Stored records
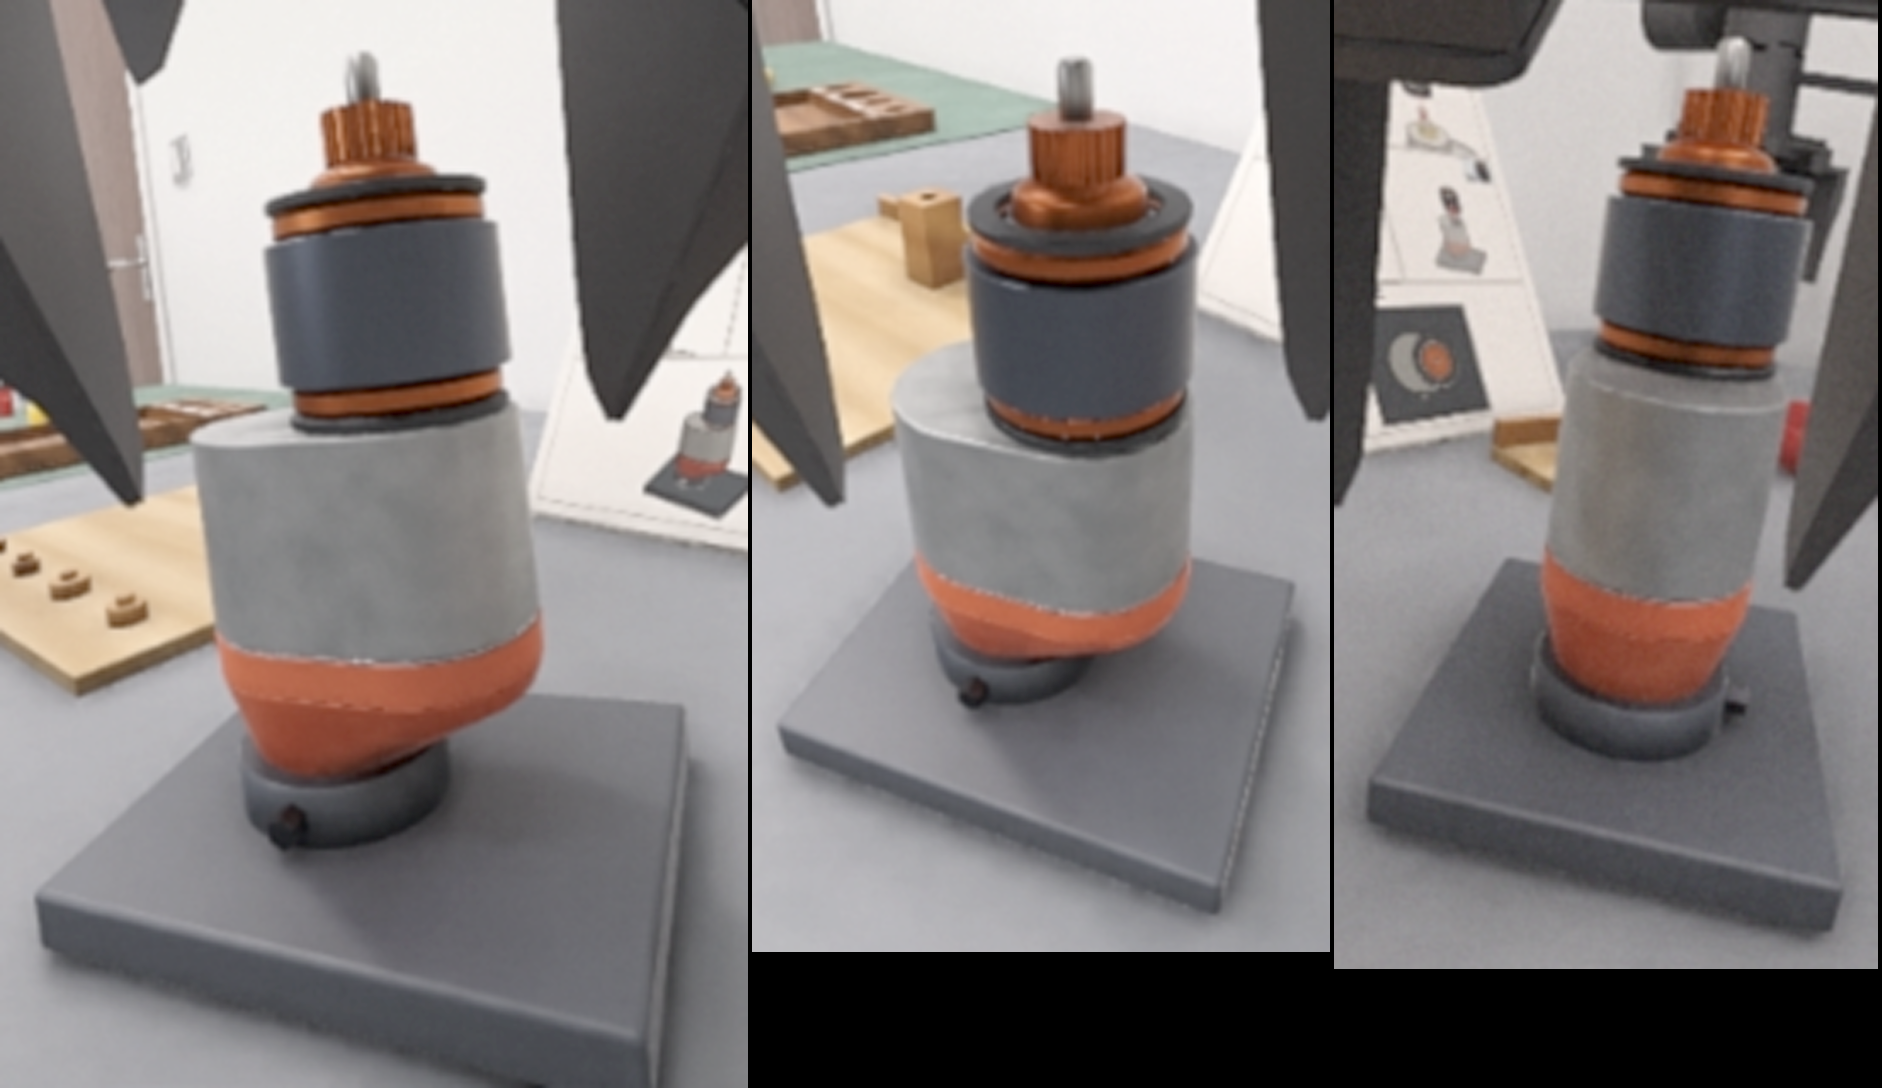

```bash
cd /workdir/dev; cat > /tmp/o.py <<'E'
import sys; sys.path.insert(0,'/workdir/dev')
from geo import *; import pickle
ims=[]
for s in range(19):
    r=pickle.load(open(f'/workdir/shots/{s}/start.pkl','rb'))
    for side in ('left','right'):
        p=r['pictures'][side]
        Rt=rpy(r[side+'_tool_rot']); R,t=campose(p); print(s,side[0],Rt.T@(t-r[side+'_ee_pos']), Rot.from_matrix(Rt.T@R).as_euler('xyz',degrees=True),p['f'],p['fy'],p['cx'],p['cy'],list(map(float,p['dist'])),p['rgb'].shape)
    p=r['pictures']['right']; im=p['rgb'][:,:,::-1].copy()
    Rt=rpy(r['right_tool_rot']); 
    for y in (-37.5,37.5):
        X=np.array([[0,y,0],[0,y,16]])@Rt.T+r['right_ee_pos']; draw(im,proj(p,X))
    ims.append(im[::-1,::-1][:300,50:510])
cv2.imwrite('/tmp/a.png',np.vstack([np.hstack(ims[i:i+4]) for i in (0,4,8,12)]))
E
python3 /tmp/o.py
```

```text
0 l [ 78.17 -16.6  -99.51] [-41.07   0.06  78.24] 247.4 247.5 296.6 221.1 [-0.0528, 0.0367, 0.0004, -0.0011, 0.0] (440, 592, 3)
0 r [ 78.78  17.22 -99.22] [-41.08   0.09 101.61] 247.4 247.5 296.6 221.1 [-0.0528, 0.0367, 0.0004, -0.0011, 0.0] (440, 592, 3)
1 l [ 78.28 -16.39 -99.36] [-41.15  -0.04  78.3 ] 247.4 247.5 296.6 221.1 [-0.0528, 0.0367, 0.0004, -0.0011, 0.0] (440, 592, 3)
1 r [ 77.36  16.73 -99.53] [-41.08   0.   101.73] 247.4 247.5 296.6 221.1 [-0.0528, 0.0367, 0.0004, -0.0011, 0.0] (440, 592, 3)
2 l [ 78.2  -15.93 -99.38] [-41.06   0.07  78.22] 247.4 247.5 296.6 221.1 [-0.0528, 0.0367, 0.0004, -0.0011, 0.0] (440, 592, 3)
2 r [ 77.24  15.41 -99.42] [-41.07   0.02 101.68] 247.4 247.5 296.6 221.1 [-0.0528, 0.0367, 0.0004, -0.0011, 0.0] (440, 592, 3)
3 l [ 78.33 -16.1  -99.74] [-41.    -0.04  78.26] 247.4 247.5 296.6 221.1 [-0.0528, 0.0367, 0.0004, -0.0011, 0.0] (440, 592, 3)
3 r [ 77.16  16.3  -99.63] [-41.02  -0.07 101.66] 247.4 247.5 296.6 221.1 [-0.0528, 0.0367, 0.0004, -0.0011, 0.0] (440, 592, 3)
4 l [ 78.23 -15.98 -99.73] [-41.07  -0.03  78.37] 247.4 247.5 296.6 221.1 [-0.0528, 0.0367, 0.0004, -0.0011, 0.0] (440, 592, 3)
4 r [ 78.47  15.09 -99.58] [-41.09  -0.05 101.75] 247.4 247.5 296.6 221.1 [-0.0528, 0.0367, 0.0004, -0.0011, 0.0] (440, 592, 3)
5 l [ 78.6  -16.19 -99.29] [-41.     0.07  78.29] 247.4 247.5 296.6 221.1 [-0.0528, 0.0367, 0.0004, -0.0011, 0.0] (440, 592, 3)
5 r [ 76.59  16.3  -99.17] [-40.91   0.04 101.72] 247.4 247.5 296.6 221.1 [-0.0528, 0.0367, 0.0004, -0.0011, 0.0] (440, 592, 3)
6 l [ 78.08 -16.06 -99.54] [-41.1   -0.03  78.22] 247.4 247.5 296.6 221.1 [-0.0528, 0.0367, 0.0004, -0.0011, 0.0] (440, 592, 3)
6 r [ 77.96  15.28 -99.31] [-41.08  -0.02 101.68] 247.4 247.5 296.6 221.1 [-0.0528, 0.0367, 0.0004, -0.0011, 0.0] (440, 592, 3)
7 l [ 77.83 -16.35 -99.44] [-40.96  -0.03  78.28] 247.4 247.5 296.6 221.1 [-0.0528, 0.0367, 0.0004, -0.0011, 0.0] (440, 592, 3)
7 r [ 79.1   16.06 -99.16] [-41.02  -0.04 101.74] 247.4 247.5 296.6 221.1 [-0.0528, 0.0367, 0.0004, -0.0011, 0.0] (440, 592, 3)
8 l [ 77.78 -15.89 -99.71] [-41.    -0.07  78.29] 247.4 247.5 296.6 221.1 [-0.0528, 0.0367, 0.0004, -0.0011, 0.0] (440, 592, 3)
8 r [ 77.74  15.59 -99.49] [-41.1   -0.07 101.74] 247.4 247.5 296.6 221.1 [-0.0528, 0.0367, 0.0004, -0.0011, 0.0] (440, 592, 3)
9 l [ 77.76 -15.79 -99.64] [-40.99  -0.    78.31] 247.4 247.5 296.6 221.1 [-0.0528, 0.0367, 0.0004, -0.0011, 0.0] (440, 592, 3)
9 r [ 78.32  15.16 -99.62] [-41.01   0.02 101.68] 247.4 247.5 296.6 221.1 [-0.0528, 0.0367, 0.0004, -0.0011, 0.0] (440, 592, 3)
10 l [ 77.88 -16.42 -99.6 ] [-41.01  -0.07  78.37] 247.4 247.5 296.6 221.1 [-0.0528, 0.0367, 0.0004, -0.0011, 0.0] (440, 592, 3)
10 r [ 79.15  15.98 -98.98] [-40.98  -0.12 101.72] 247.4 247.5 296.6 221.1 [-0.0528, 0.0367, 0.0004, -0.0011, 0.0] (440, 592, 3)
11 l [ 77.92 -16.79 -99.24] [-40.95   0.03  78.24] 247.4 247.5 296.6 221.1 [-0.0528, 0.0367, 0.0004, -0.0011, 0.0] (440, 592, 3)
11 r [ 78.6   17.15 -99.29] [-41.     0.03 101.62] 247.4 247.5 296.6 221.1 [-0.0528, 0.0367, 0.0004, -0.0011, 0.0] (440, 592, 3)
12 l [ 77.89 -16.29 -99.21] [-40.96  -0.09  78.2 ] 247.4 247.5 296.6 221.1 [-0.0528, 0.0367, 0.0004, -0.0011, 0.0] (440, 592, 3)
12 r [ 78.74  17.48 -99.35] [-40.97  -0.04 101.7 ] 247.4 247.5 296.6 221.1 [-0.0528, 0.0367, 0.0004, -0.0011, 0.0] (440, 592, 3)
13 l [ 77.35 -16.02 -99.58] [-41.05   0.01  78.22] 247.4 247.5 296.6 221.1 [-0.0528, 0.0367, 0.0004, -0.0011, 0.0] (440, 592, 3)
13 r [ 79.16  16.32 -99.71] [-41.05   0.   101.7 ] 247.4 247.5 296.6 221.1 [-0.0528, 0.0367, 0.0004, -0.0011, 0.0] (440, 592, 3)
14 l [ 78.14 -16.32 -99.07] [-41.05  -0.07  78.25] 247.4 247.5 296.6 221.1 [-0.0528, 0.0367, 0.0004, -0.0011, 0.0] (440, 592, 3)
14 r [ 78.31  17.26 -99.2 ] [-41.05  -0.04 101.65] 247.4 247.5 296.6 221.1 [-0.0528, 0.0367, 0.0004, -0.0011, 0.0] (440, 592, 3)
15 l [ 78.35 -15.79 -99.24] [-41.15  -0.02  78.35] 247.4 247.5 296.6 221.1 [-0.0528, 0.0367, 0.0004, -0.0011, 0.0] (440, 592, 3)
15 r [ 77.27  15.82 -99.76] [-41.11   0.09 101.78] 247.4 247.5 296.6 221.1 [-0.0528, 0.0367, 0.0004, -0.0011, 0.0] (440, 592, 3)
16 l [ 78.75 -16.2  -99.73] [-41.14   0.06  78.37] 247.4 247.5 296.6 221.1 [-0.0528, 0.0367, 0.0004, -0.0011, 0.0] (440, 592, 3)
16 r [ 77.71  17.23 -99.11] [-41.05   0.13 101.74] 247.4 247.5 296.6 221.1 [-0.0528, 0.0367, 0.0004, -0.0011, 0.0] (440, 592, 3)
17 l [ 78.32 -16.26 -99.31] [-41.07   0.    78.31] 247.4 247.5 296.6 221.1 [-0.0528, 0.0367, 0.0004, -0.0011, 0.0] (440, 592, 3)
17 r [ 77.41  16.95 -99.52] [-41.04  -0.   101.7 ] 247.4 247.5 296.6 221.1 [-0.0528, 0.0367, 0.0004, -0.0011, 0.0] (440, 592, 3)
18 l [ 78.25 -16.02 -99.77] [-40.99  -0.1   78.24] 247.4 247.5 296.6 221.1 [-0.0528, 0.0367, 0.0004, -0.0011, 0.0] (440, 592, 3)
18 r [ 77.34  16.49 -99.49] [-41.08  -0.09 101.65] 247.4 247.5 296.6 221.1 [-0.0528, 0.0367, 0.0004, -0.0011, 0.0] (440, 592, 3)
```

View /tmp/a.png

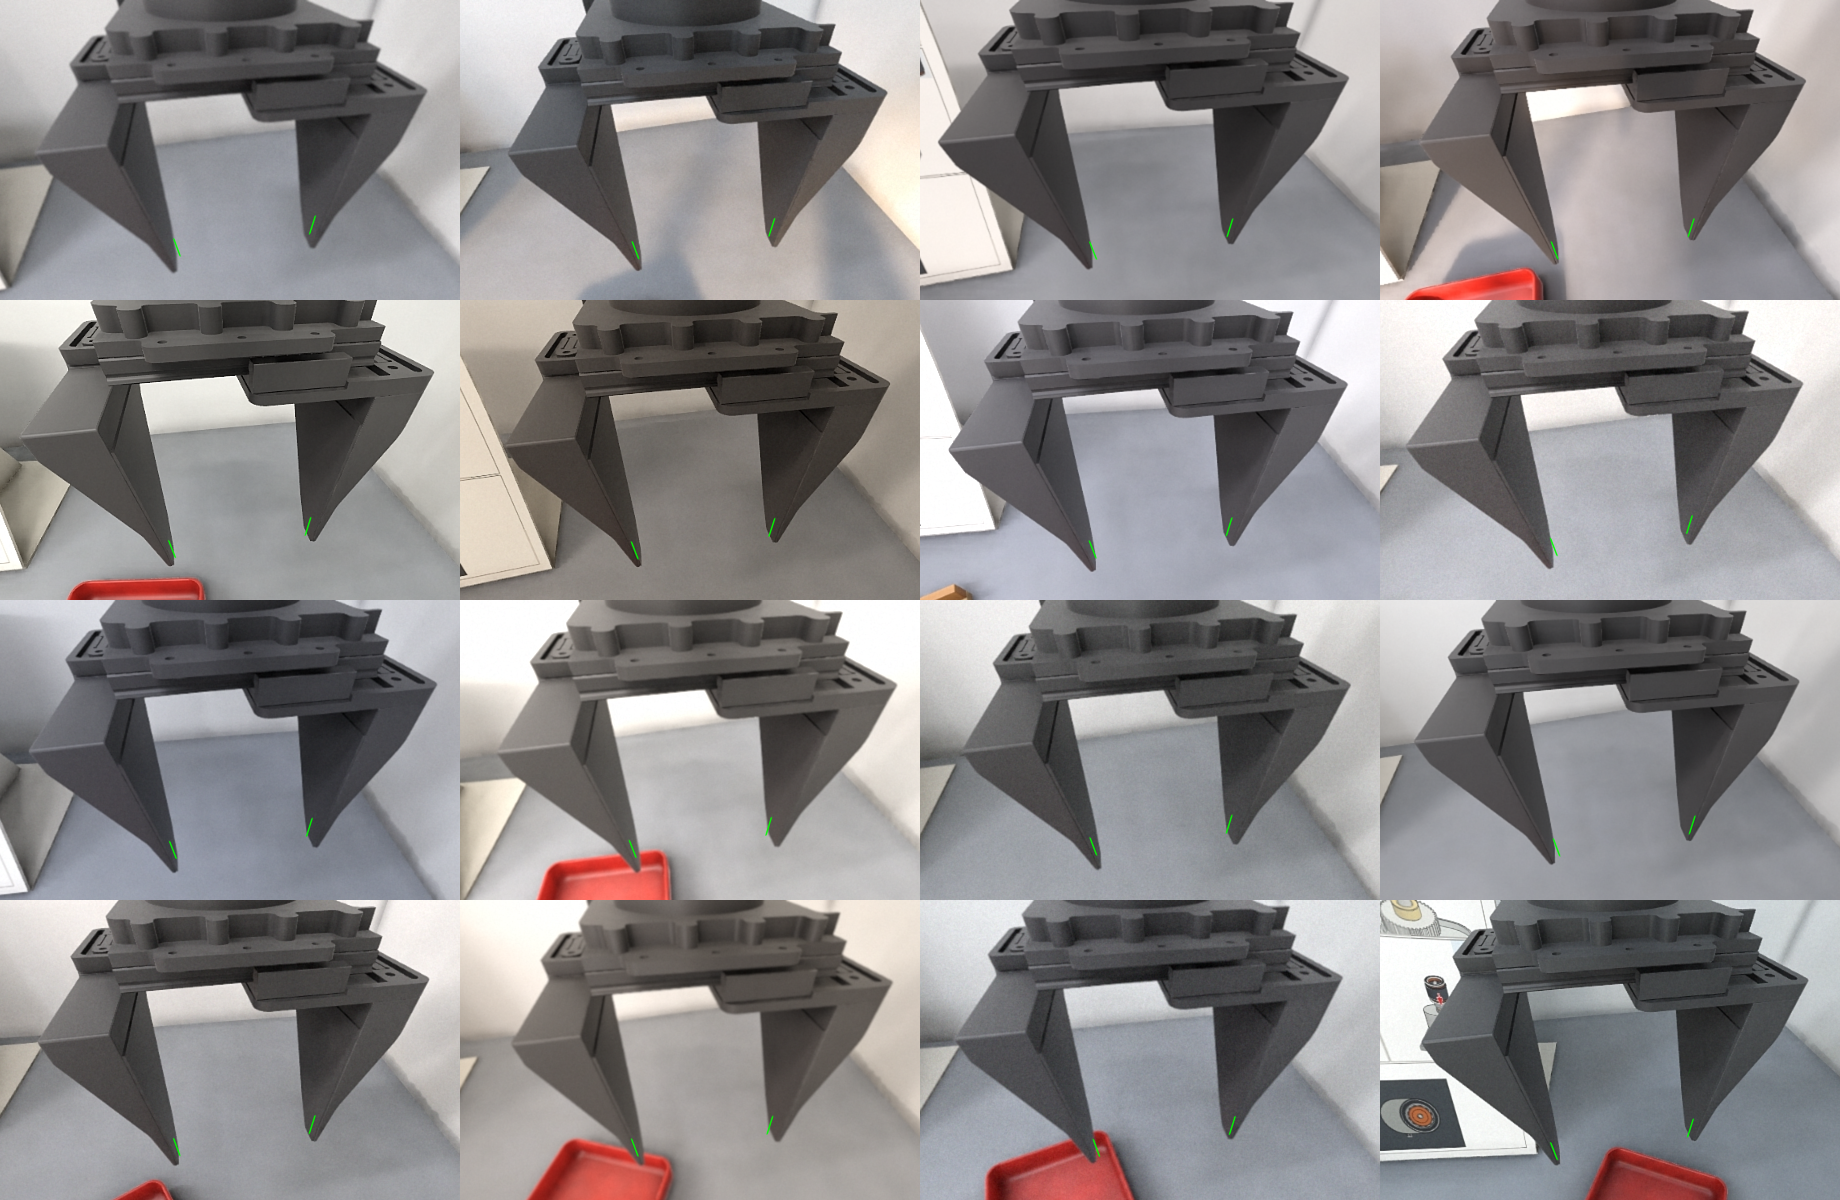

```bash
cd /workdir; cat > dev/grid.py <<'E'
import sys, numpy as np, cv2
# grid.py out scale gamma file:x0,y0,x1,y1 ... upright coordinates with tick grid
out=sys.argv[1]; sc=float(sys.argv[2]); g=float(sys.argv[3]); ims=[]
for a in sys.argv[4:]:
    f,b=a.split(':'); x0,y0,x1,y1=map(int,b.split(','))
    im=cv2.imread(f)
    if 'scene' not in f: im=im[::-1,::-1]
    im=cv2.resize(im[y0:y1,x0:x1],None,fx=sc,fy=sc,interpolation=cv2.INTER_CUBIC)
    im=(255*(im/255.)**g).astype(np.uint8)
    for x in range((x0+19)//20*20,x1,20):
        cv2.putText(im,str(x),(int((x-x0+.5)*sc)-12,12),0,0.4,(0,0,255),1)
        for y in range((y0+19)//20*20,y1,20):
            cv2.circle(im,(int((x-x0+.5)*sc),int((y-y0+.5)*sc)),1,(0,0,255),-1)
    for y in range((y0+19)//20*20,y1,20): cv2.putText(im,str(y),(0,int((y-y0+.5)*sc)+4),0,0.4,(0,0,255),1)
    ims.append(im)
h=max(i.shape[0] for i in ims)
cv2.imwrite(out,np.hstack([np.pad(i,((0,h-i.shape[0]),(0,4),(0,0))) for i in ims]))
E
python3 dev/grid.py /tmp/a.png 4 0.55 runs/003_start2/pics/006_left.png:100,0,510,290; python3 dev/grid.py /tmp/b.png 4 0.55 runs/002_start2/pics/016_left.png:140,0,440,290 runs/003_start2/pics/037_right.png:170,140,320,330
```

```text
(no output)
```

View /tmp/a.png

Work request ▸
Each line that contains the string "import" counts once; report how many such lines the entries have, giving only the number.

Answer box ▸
3